Ok .... permission to kick my ass but don't over do it...
It's all a jumble so good luck, but your thoughts may help..
- Last week I was hugely emotionally charged due to Period coming some months I'm worse than others a week before,but I held it together well and dp was unaware but I struggle big time some months, think the worst about everything... but I'm aware and I deal with these months... I came on 2 days late, one day of dark blood and now nothing... god knows where that's gone... however last week..
- big investigation at work, I was ask to do a statement (which I didn't want to do but because my name was given I had to) 8 others also came forward and that person resigned today.. glad to see them gone but sad it had to come to that and that person clearly needs help in bullying. I've felt very tearful all day as I don't like being involved in this.

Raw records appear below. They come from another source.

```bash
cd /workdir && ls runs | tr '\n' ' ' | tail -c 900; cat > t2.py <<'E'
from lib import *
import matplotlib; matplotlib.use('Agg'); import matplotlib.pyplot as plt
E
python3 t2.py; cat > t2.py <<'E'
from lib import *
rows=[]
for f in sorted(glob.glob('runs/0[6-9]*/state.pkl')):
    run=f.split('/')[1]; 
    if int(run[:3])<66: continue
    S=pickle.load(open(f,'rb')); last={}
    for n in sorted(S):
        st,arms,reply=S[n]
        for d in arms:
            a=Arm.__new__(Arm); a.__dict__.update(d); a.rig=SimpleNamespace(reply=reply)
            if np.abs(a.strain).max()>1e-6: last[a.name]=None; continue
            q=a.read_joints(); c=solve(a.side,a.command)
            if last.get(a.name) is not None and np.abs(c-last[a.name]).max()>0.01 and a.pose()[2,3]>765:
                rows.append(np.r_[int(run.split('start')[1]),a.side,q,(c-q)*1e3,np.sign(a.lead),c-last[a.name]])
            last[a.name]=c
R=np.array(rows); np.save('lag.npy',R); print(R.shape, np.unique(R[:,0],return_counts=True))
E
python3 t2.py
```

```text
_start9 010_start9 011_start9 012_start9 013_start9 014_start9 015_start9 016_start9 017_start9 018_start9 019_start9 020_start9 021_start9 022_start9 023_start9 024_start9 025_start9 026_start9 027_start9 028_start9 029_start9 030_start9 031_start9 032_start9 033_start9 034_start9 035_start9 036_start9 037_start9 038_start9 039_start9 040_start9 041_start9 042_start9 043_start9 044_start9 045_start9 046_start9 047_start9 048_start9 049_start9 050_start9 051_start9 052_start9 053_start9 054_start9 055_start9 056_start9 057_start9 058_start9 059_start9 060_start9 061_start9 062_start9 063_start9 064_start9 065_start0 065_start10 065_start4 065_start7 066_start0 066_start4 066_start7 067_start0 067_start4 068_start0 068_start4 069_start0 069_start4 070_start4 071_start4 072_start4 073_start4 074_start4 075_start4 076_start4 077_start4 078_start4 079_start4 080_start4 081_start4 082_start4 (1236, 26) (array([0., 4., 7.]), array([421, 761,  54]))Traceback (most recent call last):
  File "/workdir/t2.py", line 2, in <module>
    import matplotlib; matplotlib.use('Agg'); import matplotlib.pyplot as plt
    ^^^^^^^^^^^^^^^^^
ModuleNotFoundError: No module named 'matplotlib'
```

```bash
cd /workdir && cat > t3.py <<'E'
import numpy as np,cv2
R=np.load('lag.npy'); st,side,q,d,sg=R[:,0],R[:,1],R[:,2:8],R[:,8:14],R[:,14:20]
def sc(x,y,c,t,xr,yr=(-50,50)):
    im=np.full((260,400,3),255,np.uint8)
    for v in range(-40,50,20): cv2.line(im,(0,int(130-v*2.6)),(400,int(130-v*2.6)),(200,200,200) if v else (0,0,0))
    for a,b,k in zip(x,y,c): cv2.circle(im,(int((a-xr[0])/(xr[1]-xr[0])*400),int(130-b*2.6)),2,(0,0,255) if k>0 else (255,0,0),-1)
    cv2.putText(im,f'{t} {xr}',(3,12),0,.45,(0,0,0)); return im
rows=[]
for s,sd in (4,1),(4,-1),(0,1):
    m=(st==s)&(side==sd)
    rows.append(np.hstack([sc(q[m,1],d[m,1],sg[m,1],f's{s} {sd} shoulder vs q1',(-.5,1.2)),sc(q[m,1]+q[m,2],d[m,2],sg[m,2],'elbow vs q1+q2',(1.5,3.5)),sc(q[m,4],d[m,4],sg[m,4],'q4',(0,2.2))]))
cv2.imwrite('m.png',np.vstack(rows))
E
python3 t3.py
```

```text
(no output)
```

Now for the confusing bit.
I think my partner is going to propose, he disappeared last weekend and said he couldn't say where he was going but I'll find out soon .. we are going away next weekend he's planned it all and we are both excited. I've had little involvement with the planning, he's done it all. Nothing has changed between us we are as loving as ever if not more so. So fingers crossed.
Here's for the title, he got a new phone , and he set it up this week, I don't go on his phone but knew his passcode as he'd just type it in in front of me , but I have noticed he has changed it but when he puts it in he holds his hand over the side of the phone if you know what I mean so it's hard to see the sequence.
'Why are you thinking of accepting a proposal if you don't trust him' I have no reason not to trust him but what's the hand all about... I don't want to say anything because I'll sound like a fool, he don't hide it and messages come up static on his screen so I have no reason..
Have I just had a shit week with the above and am I just being a prat?